PODKOWIAŃSKI MAGAZYN KULTURALNY, nr 65

Witold Bartoszewicz


Dzienniczek lektur


To już rok, albo jeszcze i pół, jak wybrałem się do Instytutu Węgierskiego w Warszawie na spotkanie z Györgym Spiró, autorem wydanej właśnie powieści Mesjasze. Poszedłem tam zaciekawiony bardziej autorem niż książką. Można się zresztą spierać, co tu ciekawsze: dobrze mówiący po polsku Węgier – rozmiłowany w Wyspiańskim znawca polskiego dramatu, który postaci Bogusławskiego i jego czasom poświęcił nie tylko powieść, ale jeszcze sztukę teatralną, a polskiemu dramatowi akademicką rozprawę – czy jego najnowsze dzieło, opasła powieść o towiańczykach i środowisku emigracji po 1830 roku.

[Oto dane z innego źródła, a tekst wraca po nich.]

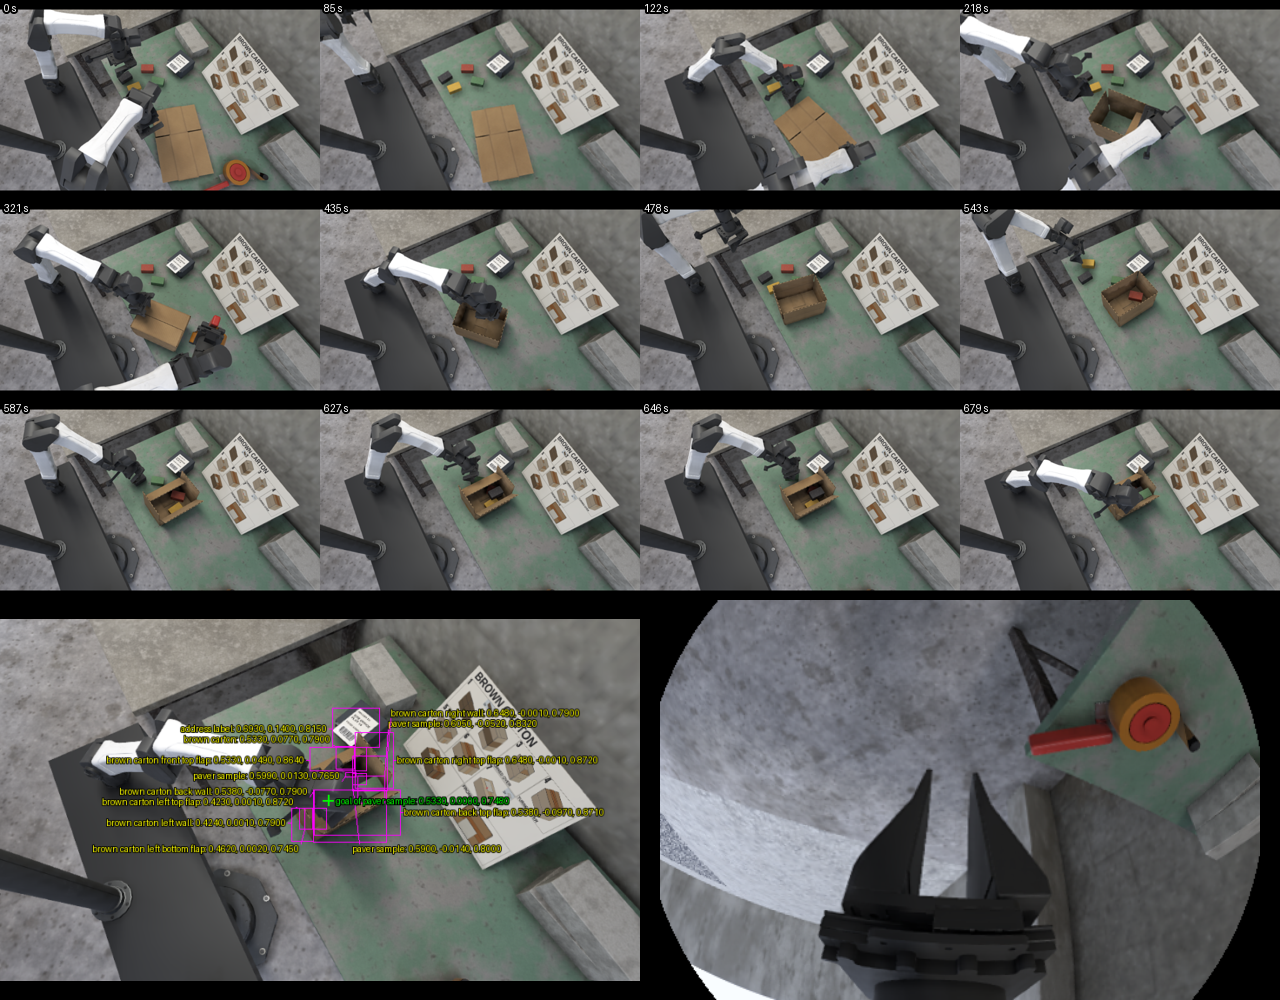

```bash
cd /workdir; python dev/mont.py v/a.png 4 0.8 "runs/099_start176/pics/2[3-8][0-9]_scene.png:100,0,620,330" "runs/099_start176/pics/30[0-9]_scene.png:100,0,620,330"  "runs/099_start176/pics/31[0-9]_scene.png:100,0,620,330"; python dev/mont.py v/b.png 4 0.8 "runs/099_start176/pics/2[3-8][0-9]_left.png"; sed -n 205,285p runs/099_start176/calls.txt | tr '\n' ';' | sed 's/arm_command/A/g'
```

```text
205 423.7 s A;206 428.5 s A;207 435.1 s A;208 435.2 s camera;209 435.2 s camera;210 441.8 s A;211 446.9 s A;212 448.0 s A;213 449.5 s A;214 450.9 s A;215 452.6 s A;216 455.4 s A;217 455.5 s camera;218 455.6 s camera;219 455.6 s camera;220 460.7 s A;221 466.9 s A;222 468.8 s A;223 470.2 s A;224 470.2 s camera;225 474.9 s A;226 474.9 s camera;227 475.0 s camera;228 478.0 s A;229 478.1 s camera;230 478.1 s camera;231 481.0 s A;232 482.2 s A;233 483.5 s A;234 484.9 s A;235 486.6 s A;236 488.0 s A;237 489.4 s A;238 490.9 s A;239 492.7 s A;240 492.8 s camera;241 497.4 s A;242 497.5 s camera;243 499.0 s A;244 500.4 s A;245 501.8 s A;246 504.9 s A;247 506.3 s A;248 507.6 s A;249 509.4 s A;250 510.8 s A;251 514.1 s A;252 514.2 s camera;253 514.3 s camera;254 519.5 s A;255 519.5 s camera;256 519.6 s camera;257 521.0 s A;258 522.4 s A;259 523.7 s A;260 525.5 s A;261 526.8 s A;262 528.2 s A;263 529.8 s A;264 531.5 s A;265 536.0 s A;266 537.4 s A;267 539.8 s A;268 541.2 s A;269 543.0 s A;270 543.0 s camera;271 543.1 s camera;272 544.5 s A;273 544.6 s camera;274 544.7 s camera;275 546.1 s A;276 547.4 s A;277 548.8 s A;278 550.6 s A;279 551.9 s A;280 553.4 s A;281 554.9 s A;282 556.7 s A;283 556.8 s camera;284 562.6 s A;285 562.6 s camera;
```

Książkę nabyłem i przydźwigałem do domu. Z rozpędu przeczytałem kilkadziesiąt stron. Tyle zajmuje brawurowy opis podróży polskiego wojska powstańczego przez Niemcy, Belgię do Francji; podróży zrazu euforycznej (na miarę zachwytu Europejczyków zrywem wolnościowym „tych dzielnych Polaków”), a z czasem coraz uciążliwszej dla obu stron. Zachwyt się wypalił, a rozbudzone nadzieje kombatantów – wcale nie. Zaczęły się wewnętrzne swary i utarczki z miejscowymi władzami, które doskonaliły wówczas sztukę biurokracji. Narrator utknął w tej grząskiej materii, a książka poszła w kąt, jak wiele innych. Kąty pełne książek, a czytelnictwo nikłe, na poziomie średniej krajowej. A tu dochodzą mnie słuchy, że są tacy, co książkę przeczytali. Mowa też o nominacjach do prestiżowych nagród... Może wypada wrócić do naszych nieszczęsnych emigrantów? Dowiedzieć się, co z tym Towiańskim? Spotkać Mickiewicza? Ale jak, skoro nie mam czasu na czytanie, trudno się skupić, a oczy łzawią od komputera?

* * *

Minęło kilka miesięcy. Sfera publiczna staje się coraz paskudniejsza. Styl dyskursu (zgiełk wyzwisk, pomówień i klątw, skargi poszkodowanych na honorze, szczęk kos stawianych na sztorc) częściej zniechęca, niż przyciąga malowniczością karczemnej awantury. Boleję nad tym i wygłaszam napastliwe jeremiady przeciwko mediom, które nadymają byle co do epokowych rozmiarów. Nie wiem, co gorsze w publicystyce: jawna stronniczość czy formalna bezstronność polegająca na inscenizowaniu „dwugłosu”. Już mnie nie bawi wysłuchiwanie ani jednej, ani drugiej strony. To, co chce uchodzić za wolny głos opinii publicznej, jest jedynie realizacją biznesplanu zmierzającego do sprzedania pigułek Murti-Binga lub reklam „maści dla takich jak Ty, po której poczujesz się lepiej dziś”. Coraz słabsze działy kulturalne i naukowe nie przynoszą niczego treściwego. Tymczasem Spiró dostał nagrodę Angelusa, a przede mną jeszcze siedemset stron Mesjaszy do przeczytania. Najwyższy czas odstawić prasę, bo telewizję już dawno ograniczyłem do „sportu i pogody”. Co postanowiłem, uczyniłem. Zacząwszy nowe życie, dostrzegam, że nie jestem sam – w kolejce WKD i warszawskich tramwajach coraz częściej widać ludzi z książką, choć rzadko jest to coś tak grubego jak moja.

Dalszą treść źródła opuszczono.